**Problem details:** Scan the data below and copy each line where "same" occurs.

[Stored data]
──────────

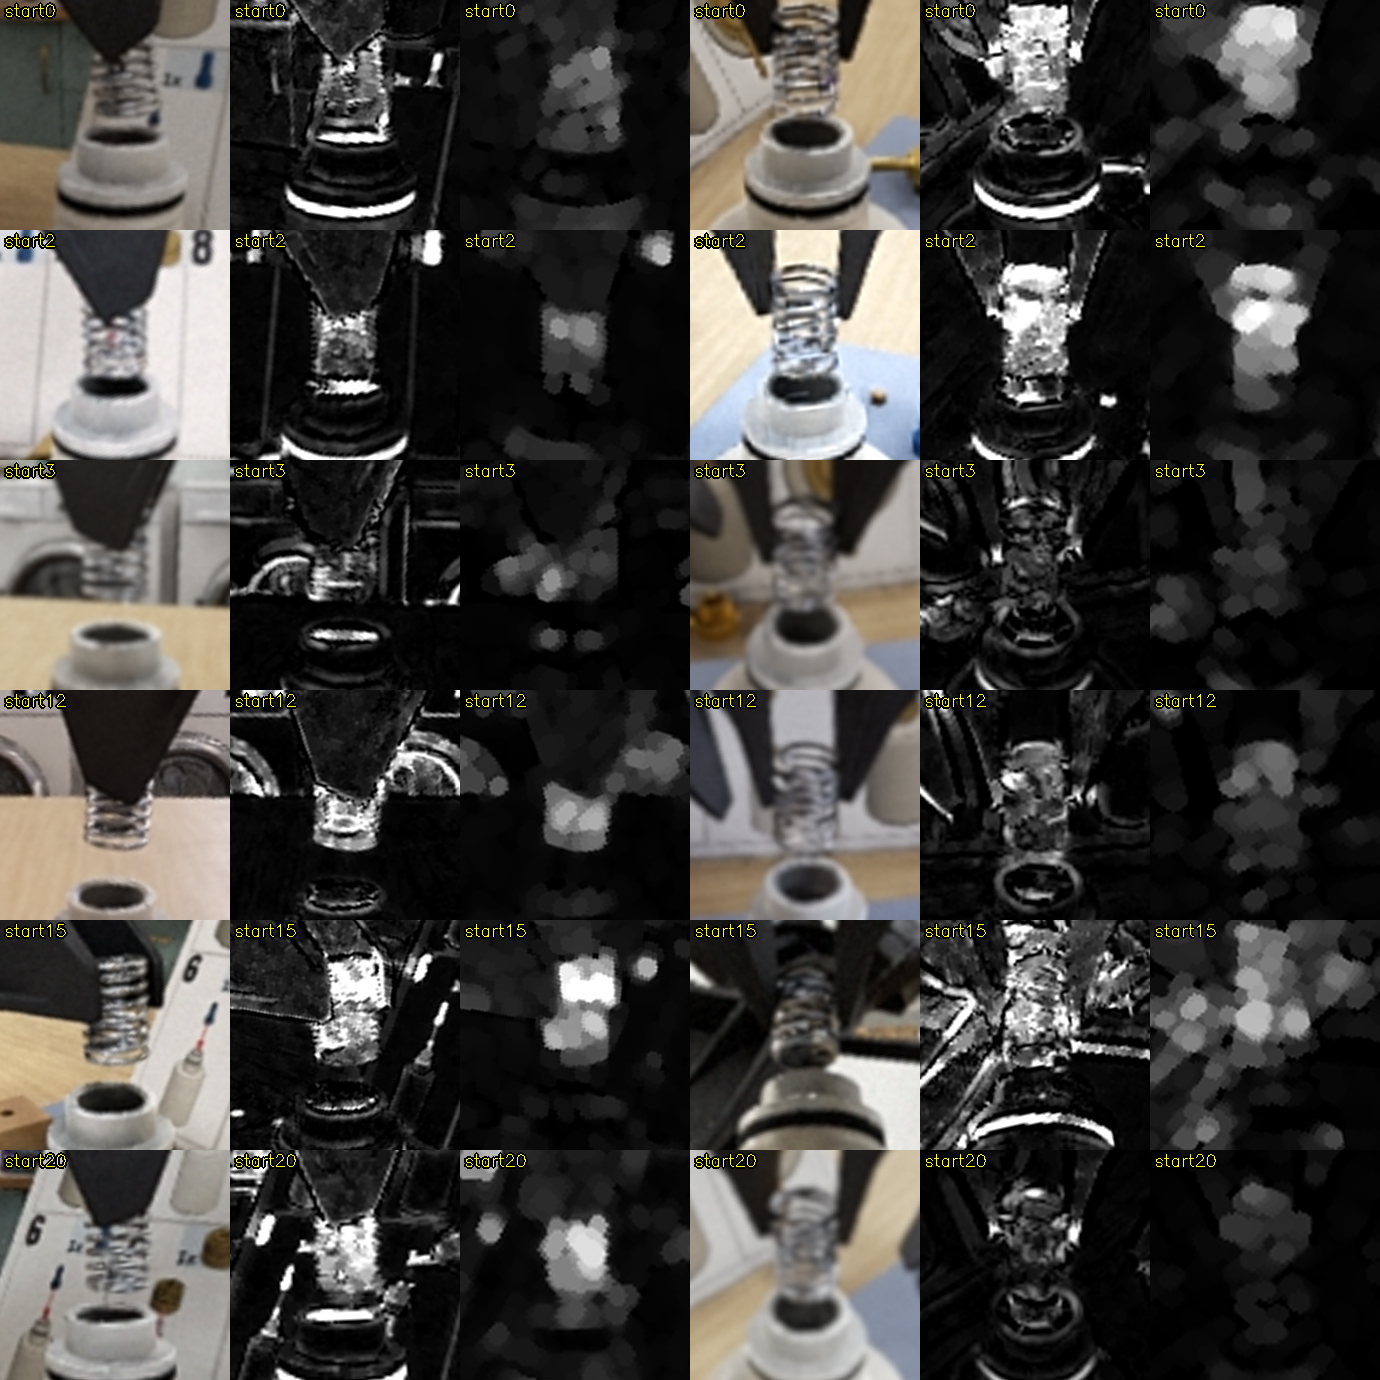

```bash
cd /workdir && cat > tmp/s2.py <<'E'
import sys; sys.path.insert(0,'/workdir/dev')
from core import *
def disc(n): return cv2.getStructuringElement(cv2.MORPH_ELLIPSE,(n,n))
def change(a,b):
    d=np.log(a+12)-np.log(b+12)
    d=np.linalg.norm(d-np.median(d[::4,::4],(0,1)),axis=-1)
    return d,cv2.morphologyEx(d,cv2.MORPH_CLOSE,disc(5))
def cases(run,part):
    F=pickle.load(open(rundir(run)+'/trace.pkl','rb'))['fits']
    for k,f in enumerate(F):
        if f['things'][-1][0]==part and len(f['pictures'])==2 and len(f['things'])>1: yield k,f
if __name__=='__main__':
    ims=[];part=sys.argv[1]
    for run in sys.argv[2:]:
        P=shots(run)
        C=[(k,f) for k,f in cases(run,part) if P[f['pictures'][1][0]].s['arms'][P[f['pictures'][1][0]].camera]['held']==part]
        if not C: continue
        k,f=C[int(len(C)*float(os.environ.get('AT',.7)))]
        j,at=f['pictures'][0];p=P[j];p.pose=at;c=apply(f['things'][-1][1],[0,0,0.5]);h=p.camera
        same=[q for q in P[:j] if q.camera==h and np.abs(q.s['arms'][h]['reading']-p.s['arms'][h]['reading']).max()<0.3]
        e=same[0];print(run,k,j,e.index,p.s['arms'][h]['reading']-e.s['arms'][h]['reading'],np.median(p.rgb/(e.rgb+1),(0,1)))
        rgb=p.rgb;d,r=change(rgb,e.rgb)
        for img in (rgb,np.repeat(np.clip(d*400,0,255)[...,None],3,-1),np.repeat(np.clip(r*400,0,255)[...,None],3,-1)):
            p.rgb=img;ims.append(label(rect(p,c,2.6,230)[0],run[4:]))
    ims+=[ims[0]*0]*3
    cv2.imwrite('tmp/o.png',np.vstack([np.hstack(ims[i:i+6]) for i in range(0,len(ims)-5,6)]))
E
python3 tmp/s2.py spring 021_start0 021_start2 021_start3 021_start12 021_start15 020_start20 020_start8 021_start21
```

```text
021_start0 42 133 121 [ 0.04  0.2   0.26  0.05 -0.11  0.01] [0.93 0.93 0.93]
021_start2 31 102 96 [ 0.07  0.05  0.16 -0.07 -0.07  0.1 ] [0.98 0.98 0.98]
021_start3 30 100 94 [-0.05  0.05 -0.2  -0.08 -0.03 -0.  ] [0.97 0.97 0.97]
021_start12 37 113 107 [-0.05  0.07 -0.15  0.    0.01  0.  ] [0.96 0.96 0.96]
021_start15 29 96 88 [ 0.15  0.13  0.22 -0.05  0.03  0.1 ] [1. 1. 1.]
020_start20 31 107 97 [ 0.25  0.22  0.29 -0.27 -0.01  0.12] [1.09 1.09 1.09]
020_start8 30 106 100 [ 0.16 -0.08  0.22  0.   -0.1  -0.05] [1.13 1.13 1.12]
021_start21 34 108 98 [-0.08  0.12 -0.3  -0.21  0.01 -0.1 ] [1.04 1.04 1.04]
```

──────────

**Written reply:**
        same=[q for q in P[:j] if q.camera==h and np.abs(q.s['arms'][h]['reading']-p.s['arms'][h]['reading']).max()<0.3]
        e=same[0];print(run,k,j,e.index,p.s['arms'][h]['reading']-e.s['arms'][h]['reading'],np.median(p.rgb/(e.rgb+1),(0,1)))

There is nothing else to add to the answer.